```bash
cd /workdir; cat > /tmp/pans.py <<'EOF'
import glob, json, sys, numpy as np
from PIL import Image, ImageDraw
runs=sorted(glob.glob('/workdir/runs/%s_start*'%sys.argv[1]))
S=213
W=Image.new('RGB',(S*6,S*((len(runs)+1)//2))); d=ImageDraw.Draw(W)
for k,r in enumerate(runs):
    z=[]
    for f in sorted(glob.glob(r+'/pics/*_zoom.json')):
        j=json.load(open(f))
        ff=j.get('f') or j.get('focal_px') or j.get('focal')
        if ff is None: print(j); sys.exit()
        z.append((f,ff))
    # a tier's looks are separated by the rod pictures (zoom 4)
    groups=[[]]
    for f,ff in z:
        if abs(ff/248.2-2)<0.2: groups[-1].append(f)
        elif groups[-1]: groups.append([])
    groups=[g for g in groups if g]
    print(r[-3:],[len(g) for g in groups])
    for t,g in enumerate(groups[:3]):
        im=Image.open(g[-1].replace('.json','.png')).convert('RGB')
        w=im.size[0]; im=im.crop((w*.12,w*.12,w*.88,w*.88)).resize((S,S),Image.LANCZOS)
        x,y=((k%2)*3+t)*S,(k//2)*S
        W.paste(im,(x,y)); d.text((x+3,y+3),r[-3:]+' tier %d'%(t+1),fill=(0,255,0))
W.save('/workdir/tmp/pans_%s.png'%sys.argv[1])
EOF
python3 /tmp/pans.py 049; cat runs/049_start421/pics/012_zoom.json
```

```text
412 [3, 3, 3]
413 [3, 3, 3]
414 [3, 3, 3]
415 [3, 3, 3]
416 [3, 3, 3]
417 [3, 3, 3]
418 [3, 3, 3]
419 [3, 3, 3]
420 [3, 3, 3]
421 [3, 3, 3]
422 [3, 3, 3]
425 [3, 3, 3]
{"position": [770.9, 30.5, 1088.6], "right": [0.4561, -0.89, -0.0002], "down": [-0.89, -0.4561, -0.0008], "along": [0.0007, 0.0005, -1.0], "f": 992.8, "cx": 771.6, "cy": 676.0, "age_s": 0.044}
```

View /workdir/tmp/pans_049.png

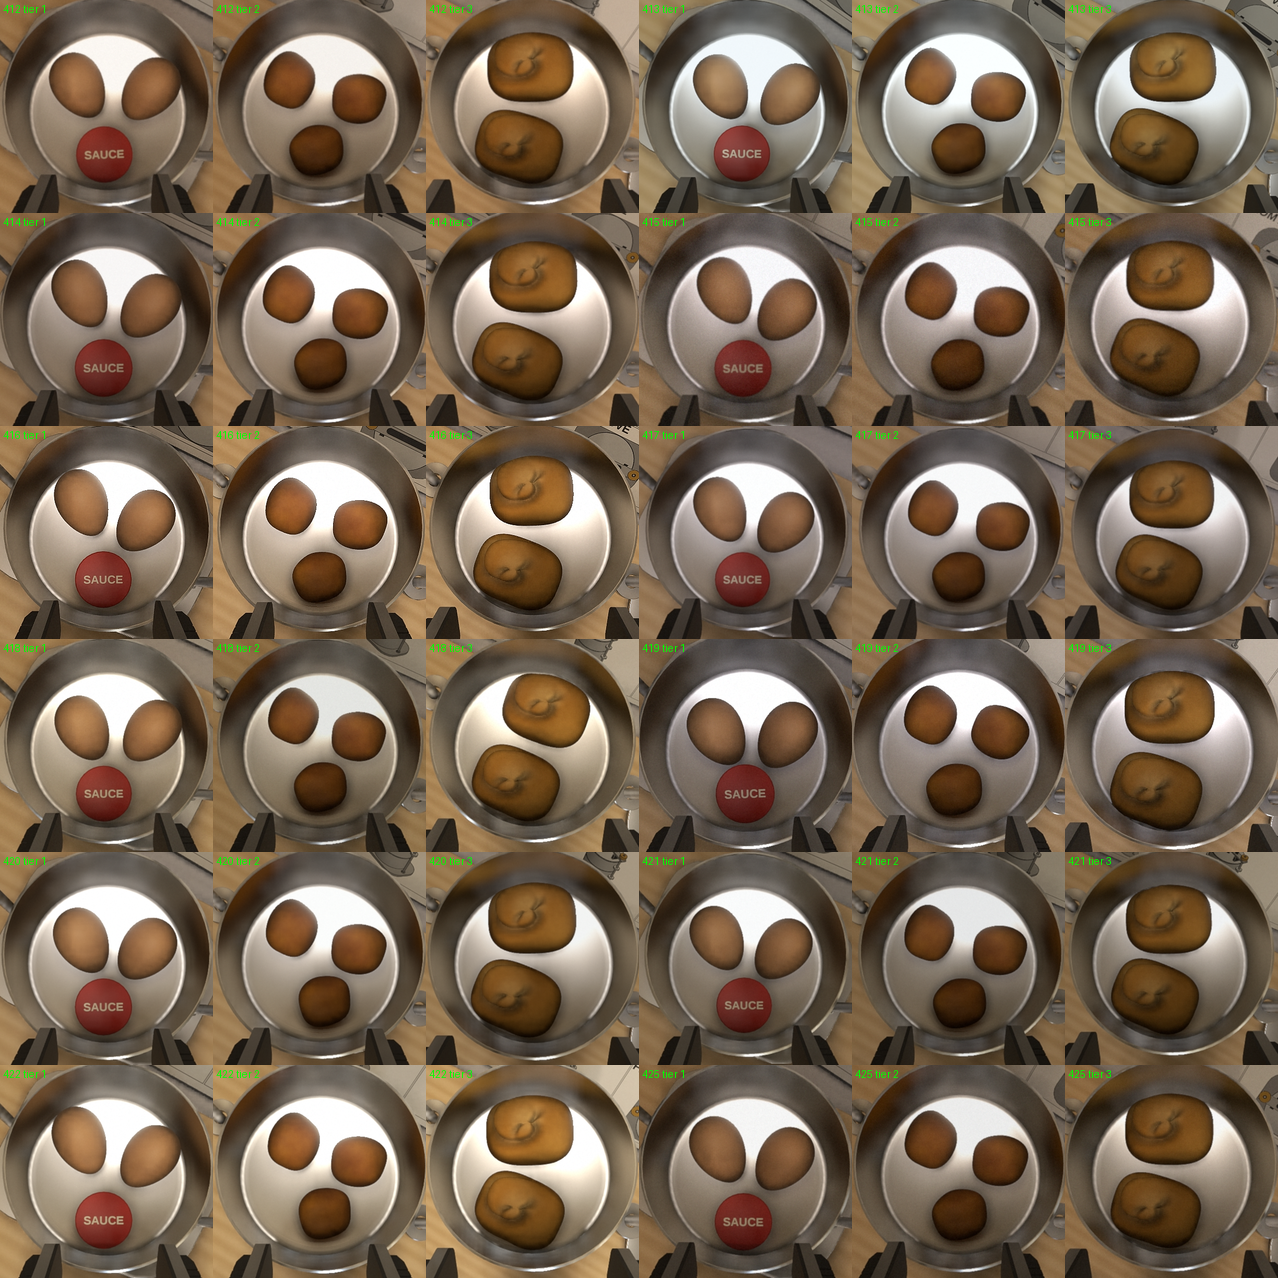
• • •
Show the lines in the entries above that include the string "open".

        j=json.load(open(f))
        im=Image.open(g[-1].replace('.json','.png')).convert('RGB')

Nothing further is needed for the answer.